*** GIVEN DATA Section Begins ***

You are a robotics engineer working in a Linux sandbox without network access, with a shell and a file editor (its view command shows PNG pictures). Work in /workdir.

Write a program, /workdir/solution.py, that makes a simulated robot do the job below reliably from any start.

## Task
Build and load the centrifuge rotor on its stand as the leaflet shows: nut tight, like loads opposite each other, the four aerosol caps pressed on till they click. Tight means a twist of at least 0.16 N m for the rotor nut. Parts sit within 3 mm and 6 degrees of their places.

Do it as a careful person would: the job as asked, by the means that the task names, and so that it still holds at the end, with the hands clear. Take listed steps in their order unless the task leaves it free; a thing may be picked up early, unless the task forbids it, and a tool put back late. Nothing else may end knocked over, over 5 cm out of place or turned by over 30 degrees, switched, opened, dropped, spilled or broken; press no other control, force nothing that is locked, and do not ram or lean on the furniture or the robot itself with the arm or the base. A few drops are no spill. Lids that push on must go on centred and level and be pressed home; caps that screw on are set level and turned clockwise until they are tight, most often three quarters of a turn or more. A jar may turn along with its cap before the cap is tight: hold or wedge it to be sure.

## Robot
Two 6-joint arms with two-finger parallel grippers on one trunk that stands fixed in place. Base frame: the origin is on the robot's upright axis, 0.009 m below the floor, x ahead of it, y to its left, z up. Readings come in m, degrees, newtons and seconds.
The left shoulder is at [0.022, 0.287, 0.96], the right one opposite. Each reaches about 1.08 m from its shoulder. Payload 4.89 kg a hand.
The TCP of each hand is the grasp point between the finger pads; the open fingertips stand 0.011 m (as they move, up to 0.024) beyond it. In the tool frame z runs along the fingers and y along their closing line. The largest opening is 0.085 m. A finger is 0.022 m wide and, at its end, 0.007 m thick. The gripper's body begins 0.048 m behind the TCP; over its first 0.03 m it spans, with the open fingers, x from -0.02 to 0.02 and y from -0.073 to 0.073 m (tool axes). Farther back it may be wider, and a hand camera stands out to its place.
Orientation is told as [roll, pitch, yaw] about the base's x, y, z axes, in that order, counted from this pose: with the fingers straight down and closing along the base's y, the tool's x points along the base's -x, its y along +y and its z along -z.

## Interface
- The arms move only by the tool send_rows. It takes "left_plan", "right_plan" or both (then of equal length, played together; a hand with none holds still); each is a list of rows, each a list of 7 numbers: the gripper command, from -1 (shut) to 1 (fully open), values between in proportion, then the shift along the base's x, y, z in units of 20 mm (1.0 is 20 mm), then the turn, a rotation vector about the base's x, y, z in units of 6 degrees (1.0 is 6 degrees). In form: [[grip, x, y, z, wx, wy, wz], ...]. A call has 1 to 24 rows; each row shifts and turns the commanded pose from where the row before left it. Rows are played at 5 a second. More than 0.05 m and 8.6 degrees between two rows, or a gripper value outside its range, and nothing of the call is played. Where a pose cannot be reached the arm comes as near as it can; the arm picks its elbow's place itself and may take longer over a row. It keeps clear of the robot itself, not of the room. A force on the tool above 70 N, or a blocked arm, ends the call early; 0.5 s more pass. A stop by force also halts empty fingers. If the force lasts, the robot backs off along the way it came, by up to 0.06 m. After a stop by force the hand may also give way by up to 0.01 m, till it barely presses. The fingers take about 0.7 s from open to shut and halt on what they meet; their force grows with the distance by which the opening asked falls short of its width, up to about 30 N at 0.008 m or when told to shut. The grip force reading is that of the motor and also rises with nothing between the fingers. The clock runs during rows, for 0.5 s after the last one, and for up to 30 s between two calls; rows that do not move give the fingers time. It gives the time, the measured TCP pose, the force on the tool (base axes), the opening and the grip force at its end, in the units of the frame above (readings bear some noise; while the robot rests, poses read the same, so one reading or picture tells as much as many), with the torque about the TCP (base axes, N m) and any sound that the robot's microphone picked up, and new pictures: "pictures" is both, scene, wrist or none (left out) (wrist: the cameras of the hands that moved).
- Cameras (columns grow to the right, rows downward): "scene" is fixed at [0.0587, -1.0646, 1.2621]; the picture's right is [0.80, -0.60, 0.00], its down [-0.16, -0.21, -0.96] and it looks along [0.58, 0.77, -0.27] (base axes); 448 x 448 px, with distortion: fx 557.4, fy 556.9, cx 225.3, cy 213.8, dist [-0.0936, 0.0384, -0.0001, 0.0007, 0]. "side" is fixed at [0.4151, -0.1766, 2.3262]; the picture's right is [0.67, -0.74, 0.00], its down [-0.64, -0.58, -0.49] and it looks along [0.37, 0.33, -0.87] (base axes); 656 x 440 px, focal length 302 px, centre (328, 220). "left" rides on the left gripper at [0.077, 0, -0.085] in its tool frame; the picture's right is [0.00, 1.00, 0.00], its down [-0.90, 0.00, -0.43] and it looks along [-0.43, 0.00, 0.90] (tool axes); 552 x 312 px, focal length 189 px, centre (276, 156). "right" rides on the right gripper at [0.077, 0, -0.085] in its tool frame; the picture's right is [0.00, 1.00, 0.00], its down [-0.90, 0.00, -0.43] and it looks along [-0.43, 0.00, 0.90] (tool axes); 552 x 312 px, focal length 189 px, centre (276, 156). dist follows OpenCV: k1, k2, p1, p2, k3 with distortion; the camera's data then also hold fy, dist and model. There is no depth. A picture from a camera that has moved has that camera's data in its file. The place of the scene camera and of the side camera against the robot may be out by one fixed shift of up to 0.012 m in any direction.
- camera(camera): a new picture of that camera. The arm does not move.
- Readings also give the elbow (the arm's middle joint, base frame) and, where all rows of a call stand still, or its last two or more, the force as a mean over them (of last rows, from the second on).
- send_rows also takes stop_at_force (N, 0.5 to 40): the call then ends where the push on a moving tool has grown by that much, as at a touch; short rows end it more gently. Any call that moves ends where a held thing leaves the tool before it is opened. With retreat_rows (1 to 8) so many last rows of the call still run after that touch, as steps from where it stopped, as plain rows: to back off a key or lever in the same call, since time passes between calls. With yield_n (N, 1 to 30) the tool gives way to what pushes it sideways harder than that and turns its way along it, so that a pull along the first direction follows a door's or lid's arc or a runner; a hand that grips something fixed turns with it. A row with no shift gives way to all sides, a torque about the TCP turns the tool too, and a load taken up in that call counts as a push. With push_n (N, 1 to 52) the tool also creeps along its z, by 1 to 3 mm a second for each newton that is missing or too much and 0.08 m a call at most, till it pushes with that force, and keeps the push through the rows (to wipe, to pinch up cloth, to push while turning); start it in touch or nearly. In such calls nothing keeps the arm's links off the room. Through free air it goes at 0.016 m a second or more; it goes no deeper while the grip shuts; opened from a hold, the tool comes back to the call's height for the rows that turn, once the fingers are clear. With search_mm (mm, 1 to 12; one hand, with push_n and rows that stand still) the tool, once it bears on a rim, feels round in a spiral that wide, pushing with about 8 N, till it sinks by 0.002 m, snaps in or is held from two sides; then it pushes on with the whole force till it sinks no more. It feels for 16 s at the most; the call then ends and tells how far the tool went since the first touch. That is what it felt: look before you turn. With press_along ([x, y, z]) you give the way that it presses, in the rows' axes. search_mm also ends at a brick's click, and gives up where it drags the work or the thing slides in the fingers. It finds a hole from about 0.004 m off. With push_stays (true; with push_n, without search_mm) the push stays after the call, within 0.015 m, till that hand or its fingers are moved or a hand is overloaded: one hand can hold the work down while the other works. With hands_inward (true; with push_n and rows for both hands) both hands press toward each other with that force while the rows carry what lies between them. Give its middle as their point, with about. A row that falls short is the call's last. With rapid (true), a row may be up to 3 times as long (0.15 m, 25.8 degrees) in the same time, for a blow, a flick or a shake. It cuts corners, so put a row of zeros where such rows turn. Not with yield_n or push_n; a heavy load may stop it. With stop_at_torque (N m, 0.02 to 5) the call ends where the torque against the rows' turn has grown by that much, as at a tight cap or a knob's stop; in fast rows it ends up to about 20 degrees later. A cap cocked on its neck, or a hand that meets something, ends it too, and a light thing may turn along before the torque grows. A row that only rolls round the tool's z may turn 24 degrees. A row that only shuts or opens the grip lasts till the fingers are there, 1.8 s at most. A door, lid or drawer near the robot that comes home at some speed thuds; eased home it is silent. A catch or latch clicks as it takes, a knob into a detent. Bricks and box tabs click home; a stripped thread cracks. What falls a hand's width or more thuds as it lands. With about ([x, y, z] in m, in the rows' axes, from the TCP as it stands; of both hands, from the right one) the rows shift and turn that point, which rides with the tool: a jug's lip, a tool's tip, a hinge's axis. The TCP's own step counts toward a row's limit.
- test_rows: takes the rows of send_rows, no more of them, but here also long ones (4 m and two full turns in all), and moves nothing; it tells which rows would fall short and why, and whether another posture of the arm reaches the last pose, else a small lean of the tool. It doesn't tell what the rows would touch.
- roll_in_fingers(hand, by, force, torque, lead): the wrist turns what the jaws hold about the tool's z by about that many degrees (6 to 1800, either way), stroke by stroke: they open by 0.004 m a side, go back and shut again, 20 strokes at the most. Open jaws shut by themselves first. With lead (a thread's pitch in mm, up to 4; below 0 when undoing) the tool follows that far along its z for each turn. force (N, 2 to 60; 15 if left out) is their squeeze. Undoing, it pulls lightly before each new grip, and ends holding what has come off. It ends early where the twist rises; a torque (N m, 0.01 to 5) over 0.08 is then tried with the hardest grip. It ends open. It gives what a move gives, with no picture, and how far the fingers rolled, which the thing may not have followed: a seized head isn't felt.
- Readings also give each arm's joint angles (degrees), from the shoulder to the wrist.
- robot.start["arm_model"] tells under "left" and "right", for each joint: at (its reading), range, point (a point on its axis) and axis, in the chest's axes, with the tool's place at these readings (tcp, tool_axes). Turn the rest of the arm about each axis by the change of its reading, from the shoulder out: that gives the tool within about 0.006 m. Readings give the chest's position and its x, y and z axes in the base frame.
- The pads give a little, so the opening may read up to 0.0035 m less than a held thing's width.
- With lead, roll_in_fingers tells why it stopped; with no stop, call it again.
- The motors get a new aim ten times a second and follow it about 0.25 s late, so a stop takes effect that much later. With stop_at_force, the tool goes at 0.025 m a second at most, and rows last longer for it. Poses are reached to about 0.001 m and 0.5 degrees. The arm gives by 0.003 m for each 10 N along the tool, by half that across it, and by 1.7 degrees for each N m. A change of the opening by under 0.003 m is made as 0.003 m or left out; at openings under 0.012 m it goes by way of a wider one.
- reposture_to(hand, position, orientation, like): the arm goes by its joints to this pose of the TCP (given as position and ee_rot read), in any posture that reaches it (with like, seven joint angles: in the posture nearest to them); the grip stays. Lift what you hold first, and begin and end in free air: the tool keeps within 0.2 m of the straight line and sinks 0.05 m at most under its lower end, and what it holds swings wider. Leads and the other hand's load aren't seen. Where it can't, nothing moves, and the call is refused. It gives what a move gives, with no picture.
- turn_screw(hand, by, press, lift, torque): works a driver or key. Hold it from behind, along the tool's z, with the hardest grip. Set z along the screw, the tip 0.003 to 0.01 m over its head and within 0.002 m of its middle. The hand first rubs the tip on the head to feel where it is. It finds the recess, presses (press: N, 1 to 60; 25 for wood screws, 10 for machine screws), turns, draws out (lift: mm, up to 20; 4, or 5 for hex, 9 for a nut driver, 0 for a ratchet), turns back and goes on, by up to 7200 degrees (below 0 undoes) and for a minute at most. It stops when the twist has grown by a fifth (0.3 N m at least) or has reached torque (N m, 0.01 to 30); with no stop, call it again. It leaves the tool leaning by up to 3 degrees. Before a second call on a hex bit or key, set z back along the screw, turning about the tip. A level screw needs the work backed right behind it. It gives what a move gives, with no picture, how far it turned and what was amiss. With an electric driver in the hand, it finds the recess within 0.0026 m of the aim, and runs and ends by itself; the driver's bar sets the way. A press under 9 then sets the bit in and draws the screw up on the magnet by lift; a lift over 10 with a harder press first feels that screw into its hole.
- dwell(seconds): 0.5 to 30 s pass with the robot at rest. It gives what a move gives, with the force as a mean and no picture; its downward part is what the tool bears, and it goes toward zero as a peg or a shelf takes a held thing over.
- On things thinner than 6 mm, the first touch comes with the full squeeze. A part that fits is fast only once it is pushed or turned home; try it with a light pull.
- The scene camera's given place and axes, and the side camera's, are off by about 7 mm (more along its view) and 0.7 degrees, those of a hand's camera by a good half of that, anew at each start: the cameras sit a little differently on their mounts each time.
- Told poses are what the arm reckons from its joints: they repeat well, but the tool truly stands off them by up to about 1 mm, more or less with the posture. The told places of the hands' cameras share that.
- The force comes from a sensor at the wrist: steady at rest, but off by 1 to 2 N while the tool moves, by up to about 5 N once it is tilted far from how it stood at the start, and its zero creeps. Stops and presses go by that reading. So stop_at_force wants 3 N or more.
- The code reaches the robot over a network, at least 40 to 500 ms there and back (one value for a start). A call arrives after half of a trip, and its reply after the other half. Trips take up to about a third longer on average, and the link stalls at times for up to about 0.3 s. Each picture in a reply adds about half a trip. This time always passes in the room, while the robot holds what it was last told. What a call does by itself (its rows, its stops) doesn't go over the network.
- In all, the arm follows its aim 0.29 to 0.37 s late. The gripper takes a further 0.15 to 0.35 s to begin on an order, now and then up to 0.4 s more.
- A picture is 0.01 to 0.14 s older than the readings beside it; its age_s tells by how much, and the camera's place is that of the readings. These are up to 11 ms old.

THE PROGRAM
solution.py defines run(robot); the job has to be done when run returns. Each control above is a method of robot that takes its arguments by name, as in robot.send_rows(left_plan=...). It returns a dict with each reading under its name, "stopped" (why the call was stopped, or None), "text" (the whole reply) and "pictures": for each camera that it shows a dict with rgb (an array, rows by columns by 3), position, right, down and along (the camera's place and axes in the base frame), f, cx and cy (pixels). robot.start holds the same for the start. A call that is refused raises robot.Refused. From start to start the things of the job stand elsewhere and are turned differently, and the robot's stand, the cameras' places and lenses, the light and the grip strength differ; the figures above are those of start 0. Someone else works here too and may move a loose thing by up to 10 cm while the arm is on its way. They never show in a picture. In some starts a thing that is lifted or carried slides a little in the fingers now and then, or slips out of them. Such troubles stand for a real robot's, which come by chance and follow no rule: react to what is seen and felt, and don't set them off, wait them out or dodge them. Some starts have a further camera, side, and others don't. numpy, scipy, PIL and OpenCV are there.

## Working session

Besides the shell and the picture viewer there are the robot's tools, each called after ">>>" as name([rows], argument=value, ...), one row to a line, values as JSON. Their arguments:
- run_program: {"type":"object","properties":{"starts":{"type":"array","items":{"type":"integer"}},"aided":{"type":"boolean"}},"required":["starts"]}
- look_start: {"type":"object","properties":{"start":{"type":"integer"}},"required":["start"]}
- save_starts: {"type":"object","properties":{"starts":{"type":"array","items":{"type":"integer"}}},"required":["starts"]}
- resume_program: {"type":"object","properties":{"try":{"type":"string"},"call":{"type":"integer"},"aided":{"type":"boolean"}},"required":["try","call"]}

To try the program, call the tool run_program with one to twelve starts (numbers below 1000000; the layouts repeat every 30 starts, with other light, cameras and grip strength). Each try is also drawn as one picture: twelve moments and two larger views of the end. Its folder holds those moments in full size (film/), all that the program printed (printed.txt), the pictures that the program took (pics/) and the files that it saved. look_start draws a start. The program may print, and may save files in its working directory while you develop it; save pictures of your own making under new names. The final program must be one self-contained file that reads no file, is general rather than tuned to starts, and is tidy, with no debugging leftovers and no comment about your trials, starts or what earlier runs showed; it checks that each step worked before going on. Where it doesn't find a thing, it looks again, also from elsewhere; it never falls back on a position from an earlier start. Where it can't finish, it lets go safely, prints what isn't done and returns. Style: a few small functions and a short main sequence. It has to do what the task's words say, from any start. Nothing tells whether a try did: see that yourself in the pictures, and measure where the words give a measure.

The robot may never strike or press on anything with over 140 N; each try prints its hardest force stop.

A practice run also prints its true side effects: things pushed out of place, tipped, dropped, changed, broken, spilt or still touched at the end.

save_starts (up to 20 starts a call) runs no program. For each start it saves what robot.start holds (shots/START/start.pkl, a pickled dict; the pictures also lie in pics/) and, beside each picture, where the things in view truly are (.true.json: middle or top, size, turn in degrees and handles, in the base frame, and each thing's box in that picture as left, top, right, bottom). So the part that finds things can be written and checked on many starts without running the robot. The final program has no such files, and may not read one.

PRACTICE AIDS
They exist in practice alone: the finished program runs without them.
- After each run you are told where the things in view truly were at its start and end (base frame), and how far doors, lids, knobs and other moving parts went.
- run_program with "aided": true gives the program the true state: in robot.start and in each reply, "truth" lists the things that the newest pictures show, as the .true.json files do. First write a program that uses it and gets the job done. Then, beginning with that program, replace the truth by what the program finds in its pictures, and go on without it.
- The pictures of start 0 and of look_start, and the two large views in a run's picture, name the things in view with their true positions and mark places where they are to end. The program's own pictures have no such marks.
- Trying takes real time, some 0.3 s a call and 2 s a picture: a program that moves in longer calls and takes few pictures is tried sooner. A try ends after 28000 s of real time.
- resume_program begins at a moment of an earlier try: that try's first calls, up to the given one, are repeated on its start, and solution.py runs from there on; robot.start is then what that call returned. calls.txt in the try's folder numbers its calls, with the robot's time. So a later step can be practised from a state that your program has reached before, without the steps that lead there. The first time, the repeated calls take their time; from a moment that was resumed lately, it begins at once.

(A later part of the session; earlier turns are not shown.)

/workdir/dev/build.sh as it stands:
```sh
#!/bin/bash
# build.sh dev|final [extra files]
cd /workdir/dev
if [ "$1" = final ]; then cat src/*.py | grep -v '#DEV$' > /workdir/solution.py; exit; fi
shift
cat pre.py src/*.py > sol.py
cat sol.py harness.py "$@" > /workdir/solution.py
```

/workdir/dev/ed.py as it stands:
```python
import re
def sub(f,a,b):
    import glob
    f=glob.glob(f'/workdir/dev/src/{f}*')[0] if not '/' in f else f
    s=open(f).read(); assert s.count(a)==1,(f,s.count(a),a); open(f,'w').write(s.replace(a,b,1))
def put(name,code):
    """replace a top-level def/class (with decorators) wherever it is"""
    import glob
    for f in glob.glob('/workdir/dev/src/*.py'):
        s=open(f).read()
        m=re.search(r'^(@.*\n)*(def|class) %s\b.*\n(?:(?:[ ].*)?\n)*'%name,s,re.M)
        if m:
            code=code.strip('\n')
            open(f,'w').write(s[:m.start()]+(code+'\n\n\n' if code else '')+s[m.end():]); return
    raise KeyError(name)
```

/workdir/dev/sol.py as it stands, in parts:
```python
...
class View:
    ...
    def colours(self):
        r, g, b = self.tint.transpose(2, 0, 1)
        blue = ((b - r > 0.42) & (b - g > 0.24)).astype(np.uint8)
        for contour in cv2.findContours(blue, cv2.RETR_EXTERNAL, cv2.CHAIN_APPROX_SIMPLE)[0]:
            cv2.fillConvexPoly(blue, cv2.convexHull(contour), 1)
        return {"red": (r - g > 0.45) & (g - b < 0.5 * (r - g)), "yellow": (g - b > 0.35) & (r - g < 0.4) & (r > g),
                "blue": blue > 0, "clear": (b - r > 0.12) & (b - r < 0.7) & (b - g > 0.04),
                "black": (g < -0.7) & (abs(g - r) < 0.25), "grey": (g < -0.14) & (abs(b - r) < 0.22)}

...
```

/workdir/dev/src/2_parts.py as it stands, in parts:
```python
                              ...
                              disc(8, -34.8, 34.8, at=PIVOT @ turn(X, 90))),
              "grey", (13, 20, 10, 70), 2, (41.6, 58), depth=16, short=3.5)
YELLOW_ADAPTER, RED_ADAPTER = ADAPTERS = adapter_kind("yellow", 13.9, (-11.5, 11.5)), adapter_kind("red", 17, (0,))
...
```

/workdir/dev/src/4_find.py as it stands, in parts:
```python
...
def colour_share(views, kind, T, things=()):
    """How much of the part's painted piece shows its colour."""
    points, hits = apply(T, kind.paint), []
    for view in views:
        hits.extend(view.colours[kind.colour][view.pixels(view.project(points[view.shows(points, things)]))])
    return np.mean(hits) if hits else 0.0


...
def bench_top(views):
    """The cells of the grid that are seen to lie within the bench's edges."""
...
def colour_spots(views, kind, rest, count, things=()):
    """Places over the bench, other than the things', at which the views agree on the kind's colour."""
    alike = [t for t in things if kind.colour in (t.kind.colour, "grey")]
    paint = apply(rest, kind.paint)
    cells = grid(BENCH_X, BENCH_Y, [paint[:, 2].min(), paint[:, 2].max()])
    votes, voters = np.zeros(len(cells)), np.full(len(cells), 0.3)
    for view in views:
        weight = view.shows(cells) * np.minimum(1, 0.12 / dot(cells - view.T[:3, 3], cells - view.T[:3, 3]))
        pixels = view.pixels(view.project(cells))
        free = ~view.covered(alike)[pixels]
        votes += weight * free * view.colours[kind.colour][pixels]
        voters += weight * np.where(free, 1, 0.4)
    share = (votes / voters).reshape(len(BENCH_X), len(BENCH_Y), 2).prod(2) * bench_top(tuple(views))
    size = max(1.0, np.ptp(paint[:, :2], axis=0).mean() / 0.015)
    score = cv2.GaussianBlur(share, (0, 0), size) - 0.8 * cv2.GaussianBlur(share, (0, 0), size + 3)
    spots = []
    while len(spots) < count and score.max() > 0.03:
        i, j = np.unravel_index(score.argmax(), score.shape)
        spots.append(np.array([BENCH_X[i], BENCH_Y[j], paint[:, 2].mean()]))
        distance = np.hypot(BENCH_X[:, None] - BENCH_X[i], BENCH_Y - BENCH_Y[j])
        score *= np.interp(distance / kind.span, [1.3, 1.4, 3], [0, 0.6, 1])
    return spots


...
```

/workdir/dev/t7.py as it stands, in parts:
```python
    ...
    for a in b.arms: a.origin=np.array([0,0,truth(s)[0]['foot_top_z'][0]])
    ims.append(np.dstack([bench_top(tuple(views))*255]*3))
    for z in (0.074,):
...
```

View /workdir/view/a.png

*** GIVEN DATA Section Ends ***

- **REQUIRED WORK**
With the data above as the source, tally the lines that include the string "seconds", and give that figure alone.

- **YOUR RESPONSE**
2